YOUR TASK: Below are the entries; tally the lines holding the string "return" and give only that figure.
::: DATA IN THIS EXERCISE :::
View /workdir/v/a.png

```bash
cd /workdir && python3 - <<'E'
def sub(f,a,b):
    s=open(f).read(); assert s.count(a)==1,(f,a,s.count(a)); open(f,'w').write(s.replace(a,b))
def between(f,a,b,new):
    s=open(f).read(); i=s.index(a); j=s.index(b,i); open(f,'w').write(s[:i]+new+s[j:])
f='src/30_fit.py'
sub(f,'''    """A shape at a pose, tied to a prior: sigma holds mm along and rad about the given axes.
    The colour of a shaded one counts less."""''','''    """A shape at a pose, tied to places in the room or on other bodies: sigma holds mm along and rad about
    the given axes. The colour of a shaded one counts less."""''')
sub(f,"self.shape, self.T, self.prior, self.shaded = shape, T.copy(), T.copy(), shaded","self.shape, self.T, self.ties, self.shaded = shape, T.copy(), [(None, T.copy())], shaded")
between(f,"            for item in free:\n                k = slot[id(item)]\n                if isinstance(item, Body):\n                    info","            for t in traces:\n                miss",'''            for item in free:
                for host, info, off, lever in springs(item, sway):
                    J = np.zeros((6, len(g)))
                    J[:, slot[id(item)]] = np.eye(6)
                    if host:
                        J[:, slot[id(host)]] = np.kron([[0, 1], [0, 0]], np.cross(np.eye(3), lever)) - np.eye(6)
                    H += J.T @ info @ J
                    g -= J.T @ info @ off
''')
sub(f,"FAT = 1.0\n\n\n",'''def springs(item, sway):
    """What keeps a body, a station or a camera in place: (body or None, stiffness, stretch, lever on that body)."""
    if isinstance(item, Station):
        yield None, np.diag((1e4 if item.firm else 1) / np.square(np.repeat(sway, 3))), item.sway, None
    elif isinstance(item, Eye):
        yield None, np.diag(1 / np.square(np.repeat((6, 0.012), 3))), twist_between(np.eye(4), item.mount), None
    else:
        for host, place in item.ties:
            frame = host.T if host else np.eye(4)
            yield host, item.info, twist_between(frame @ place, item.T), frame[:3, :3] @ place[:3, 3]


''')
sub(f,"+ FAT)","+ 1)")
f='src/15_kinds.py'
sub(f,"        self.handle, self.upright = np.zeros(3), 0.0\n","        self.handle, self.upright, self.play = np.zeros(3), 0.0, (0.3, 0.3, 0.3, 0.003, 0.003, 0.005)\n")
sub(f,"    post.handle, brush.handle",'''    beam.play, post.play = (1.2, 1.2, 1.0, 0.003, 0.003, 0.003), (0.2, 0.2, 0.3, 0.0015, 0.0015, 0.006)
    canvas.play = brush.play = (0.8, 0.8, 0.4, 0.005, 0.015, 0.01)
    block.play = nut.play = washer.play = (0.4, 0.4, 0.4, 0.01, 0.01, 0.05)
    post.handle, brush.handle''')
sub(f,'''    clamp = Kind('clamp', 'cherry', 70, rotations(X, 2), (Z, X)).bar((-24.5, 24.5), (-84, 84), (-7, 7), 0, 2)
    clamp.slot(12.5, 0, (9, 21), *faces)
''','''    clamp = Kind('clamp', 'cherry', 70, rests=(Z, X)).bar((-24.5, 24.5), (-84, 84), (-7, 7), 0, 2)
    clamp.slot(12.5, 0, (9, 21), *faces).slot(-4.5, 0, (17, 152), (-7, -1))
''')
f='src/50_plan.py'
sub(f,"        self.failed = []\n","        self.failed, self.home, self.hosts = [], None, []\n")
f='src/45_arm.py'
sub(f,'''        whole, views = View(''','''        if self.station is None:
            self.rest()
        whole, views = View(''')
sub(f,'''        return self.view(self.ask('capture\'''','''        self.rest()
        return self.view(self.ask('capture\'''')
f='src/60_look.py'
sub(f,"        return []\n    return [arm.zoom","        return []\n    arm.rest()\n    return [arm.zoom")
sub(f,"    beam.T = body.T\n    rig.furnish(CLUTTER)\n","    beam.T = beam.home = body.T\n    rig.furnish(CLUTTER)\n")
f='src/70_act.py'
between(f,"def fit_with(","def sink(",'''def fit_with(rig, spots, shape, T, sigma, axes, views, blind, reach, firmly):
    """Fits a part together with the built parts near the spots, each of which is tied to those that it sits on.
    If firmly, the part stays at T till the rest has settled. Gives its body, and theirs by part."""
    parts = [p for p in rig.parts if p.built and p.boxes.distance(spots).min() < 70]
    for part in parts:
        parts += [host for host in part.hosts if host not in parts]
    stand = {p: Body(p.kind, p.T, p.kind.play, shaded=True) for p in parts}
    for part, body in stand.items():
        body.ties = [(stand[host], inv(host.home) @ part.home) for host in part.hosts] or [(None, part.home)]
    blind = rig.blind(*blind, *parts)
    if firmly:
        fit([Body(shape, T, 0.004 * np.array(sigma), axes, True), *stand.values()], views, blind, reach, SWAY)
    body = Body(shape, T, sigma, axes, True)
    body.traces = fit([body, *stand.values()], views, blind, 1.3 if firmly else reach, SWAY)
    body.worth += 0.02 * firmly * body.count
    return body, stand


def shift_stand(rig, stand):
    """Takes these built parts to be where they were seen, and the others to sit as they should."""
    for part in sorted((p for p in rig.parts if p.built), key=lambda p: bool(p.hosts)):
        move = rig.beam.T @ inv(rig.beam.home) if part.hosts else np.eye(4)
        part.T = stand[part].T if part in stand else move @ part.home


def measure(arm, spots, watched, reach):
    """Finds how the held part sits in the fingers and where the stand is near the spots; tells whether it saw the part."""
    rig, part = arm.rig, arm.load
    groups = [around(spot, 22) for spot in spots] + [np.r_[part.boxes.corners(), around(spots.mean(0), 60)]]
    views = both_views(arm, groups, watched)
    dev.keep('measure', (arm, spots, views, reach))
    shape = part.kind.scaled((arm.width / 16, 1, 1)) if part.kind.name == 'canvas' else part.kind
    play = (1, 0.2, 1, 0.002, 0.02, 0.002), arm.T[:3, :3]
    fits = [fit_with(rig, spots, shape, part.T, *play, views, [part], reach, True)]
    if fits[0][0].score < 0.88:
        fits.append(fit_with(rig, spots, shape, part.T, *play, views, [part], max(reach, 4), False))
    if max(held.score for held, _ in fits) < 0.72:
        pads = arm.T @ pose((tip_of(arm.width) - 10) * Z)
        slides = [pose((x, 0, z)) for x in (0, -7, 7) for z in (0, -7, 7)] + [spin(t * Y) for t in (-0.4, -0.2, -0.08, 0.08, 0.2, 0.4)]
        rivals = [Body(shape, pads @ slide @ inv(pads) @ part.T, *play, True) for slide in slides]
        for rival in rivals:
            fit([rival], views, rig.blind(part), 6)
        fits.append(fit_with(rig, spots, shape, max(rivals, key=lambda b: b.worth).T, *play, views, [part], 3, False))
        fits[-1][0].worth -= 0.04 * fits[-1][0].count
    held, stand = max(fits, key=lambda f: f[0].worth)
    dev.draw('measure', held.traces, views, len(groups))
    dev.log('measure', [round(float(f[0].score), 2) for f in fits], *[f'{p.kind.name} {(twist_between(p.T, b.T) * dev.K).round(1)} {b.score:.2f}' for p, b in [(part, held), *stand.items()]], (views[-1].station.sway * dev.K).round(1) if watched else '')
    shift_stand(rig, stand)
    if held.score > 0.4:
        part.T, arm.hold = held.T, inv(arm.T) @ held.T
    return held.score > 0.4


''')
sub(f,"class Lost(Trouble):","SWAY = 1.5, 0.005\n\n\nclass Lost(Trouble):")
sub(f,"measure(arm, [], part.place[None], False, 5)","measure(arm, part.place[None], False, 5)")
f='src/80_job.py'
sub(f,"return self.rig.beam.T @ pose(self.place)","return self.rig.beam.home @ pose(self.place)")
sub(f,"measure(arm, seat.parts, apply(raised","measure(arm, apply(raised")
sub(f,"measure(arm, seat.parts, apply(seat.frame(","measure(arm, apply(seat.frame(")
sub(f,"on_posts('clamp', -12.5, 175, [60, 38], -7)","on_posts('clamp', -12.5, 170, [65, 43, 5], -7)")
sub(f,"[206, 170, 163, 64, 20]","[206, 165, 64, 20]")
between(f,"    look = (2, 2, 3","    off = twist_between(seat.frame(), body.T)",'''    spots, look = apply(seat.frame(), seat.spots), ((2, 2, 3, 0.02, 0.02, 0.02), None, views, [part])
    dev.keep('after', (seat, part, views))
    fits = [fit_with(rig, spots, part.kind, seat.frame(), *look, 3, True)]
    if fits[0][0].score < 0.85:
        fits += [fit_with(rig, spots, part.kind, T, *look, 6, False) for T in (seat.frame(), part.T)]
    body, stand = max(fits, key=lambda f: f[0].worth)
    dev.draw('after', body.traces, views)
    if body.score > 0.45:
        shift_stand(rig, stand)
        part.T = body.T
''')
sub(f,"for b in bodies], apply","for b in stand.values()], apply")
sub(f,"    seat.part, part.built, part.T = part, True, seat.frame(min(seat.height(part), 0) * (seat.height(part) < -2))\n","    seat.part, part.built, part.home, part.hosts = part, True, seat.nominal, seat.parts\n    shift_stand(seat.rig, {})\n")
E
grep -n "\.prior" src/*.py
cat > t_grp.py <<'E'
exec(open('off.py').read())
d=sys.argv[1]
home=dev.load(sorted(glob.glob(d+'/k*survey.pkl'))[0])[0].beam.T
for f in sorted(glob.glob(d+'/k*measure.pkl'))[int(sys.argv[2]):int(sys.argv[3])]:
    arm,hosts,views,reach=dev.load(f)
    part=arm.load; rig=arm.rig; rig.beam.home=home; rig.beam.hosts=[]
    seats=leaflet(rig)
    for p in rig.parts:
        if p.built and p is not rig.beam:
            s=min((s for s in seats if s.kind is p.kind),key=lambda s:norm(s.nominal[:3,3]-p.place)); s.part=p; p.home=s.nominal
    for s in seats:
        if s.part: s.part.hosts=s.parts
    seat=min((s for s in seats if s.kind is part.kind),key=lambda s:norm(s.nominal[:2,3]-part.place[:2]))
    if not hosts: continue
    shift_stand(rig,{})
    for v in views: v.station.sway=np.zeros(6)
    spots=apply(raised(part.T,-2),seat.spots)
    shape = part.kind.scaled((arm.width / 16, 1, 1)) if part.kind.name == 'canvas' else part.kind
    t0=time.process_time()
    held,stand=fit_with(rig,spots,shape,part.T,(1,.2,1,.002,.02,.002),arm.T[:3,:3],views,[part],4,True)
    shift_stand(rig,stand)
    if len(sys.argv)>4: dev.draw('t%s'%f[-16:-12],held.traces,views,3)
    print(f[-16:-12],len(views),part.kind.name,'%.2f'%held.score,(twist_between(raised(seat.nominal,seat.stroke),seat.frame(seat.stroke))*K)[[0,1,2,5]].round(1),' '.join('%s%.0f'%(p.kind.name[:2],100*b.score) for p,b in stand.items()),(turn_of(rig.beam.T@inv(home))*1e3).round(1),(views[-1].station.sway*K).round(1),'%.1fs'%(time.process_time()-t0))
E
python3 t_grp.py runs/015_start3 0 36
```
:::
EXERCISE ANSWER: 6